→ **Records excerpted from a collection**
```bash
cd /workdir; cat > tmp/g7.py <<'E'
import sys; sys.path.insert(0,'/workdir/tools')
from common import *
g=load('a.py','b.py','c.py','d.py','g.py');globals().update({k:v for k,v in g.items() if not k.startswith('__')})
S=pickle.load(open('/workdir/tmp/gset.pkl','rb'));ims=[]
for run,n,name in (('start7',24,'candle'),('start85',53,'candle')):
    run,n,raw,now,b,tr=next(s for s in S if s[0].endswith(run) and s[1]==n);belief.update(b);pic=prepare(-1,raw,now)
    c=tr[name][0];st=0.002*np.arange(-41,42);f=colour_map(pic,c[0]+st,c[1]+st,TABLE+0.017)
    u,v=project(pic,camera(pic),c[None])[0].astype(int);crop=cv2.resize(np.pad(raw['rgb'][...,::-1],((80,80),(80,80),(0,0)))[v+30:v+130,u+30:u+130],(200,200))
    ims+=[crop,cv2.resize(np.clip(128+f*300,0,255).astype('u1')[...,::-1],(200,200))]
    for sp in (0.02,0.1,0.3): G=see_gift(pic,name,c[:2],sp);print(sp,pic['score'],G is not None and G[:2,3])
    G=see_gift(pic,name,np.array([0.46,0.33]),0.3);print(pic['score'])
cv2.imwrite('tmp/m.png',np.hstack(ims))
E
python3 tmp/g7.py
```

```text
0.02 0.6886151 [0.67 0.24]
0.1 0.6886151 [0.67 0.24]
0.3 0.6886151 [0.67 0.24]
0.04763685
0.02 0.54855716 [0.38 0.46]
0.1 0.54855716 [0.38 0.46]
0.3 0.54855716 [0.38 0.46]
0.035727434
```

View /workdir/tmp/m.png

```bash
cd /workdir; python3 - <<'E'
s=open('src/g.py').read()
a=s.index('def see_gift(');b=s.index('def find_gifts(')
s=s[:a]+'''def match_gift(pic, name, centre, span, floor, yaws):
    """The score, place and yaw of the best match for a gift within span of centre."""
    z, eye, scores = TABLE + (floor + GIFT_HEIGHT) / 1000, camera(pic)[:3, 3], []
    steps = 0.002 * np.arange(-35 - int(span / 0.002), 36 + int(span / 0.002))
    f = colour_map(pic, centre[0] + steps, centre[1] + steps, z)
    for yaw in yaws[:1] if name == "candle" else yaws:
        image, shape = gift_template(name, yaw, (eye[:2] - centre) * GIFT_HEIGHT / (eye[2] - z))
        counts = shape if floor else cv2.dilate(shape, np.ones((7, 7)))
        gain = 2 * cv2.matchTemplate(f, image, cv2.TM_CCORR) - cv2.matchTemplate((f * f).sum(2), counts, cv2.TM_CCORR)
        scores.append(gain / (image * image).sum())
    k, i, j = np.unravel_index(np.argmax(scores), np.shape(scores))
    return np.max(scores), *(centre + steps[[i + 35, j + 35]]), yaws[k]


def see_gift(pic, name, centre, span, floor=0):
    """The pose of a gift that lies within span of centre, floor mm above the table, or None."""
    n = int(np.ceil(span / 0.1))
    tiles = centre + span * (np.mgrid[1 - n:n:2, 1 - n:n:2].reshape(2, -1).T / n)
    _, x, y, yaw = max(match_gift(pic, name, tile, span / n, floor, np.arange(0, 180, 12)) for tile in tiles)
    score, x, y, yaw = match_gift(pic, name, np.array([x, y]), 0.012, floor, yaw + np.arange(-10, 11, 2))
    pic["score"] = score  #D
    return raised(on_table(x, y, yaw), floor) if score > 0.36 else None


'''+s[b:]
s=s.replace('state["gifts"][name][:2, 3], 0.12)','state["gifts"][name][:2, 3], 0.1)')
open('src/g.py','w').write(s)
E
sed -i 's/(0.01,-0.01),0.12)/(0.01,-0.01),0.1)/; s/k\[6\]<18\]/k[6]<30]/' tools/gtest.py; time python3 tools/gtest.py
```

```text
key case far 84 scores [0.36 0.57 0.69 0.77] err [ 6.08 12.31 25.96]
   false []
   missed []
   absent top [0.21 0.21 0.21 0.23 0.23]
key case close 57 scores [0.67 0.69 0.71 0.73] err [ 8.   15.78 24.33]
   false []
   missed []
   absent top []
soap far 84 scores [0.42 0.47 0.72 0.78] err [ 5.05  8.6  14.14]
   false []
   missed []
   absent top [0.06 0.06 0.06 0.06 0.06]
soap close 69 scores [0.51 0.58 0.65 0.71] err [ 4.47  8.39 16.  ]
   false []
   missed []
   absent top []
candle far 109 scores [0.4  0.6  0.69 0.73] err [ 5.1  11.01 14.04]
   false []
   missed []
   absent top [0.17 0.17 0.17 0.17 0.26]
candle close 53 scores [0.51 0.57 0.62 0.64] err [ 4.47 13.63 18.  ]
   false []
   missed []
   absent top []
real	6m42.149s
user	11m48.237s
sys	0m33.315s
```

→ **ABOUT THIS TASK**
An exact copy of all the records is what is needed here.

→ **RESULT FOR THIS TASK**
```bash
cd /workdir; cat > tmp/g7.py <<'E'
import sys; sys.path.insert(0,'/workdir/tools')
from common import *
g=load('a.py','b.py','c.py','d.py','g.py');globals().update({k:v for k,v in g.items() if not k.startswith('__')})
S=pickle.load(open('/workdir/tmp/gset.pkl','rb'));ims=[]
for run,n,name in (('start7',24,'candle'),('start85',53,'candle')):
    run,n,raw,now,b,tr=next(s for s in S if s[0].endswith(run) and s[1]==n);belief.update(b);pic=prepare(-1,raw,now)
    c=tr[name][0];st=0.002*np.arange(-41,42);f=colour_map(pic,c[0]+st,c[1]+st,TABLE+0.017)
    u,v=project(pic,camera(pic),c[None])[0].astype(int);crop=cv2.resize(np.pad(raw['rgb'][...,::-1],((80,80),(80,80),(0,0)))[v+30:v+130,u+30:u+130],(200,200))
    ims+=[crop,cv2.resize(np.clip(128+f*300,0,255).astype('u1')[...,::-1],(200,200))]
    for sp in (0.02,0.1,0.3): G=see_gift(pic,name,c[:2],sp);print(sp,pic['score'],G is not None and G[:2,3])
    G=see_gift(pic,name,np.array([0.46,0.33]),0.3);print(pic['score'])
cv2.imwrite('tmp/m.png',np.hstack(ims))
E
python3 tmp/g7.py
```

```text
0.02 0.6886151 [0.67 0.24]
0.1 0.6886151 [0.67 0.24]
0.3 0.6886151 [0.67 0.24]
0.04763685
0.02 0.54855716 [0.38 0.46]
0.1 0.54855716 [0.38 0.46]
0.3 0.54855716 [0.38 0.46]
0.035727434
```

View /workdir/tmp/m.png

```bash
cd /workdir; python3 - <<'E'
s=open('src/g.py').read()
a=s.index('def see_gift(');b=s.index('def find_gifts(')
s=s[:a]+'''def match_gift(pic, name, centre, span, floor, yaws):
    """The score, place and yaw of the best match for a gift within span of centre."""
    z, eye, scores = TABLE + (floor + GIFT_HEIGHT) / 1000, camera(pic)[:3, 3], []
    steps = 0.002 * np.arange(-35 - int(span / 0.002), 36 + int(span / 0.002))
    f = colour_map(pic, centre[0] + steps, centre[1] + steps, z)
    for yaw in yaws[:1] if name == "candle" else yaws:
        image, shape = gift_template(name, yaw, (eye[:2] - centre) * GIFT_HEIGHT / (eye[2] - z))
        counts = shape if floor else cv2.dilate(shape, np.ones((7, 7)))
        gain = 2 * cv2.matchTemplate(f, image, cv2.TM_CCORR) - cv2.matchTemplate((f * f).sum(2), counts, cv2.TM_CCORR)
        scores.append(gain / (image * image).sum())
    k, i, j = np.unravel_index(np.argmax(scores), np.shape(scores))
    return np.max(scores), *(centre + steps[[i + 35, j + 35]]), yaws[k]


def see_gift(pic, name, centre, span, floor=0):
    """The pose of a gift that lies within span of centre, floor mm above the table, or None."""
    n = int(np.ceil(span / 0.1))
    tiles = centre + span * (np.mgrid[1 - n:n:2, 1 - n:n:2].reshape(2, -1).T / n)
    _, x, y, yaw = max(match_gift(pic, name, tile, span / n, floor, np.arange(0, 180, 12)) for tile in tiles)
    score, x, y, yaw = match_gift(pic, name, np.array([x, y]), 0.012, floor, yaw + np.arange(-10, 11, 2))
    pic["score"] = score  #D
    return raised(on_table(x, y, yaw), floor) if score > 0.36 else None


'''+s[b:]
s=s.replace('state["gifts"][name][:2, 3], 0.12)','state["gifts"][name][:2, 3], 0.1)')
open('src/g.py','w').write(s)
E
sed -i 's/(0.01,-0.01),0.12)/(0.01,-0.01),0.1)/; s/k\[6\]<18\]/k[6]<30]/' tools/gtest.py; time python3 tools/gtest.py
```

```text
key case far 84 scores [0.36 0.57 0.69 0.77] err [ 6.08 12.31 25.96]
   false []
   missed []
   absent top [0.21 0.21 0.21 0.23 0.23]
key case close 57 scores [0.67 0.69 0.71 0.73] err [ 8.   15.78 24.33]
   false []
   missed []
   absent top []
soap far 84 scores [0.42 0.47 0.72 0.78] err [ 5.05  8.6  14.14]
   false []
   missed []
   absent top [0.06 0.06 0.06 0.06 0.06]
soap close 69 scores [0.51 0.58 0.65 0.71] err [ 4.47  8.39 16.  ]
   false []
   missed []
   absent top []
candle far 109 scores [0.4  0.6  0.69 0.73] err [ 5.1  11.01 14.04]
   false []
   missed []
   absent top [0.17 0.17 0.17 0.17 0.26]
candle close 53 scores [0.51 0.57 0.62 0.64] err [ 4.47 13.63 18.  ]
   false []
   missed []
   absent top []
real	6m42.149s
user	11m48.237s
sys	0m33.315s
```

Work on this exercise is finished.